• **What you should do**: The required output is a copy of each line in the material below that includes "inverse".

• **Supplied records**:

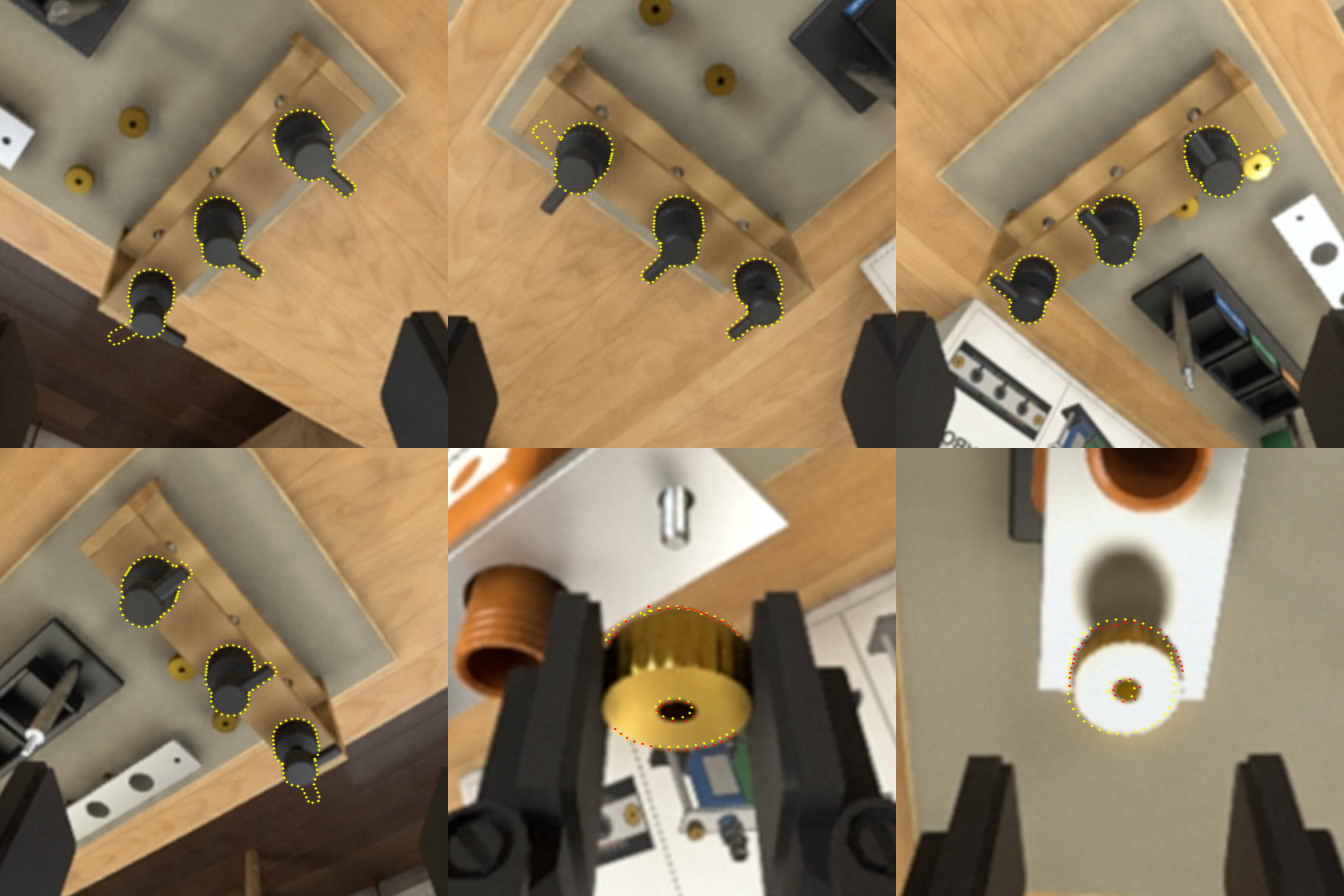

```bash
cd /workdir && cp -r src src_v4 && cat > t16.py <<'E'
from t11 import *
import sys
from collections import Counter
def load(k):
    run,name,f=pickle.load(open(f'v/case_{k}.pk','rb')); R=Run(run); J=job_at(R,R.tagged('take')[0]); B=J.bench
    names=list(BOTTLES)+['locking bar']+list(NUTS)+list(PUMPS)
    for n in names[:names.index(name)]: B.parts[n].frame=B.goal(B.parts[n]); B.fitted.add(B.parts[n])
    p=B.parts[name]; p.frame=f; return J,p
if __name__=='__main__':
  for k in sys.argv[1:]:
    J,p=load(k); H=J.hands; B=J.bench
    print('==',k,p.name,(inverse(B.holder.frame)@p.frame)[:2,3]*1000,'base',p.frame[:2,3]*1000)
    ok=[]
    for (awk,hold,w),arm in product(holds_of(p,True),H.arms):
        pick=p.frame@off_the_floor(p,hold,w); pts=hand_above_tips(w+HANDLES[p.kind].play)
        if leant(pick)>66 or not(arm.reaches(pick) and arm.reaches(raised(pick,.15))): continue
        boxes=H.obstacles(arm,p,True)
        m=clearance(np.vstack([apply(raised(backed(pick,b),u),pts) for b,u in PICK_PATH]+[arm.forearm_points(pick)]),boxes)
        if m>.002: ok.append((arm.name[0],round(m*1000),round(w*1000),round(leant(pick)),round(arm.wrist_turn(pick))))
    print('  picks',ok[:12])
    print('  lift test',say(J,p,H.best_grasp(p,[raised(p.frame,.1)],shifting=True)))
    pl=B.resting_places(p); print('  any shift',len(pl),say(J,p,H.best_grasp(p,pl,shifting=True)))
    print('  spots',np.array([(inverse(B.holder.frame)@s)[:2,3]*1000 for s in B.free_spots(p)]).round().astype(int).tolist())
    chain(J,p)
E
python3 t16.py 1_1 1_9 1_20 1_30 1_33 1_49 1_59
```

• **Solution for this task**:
    print('==',k,p.name,(inverse(B.holder.frame)@p.frame)[:2,3]*1000,'base',p.frame[:2,3]*1000)
    print('  spots',np.array([(inverse(B.holder.frame)@s)[:2,3]*1000 for s in B.free_spots(p)]).round().astype(int).tolist())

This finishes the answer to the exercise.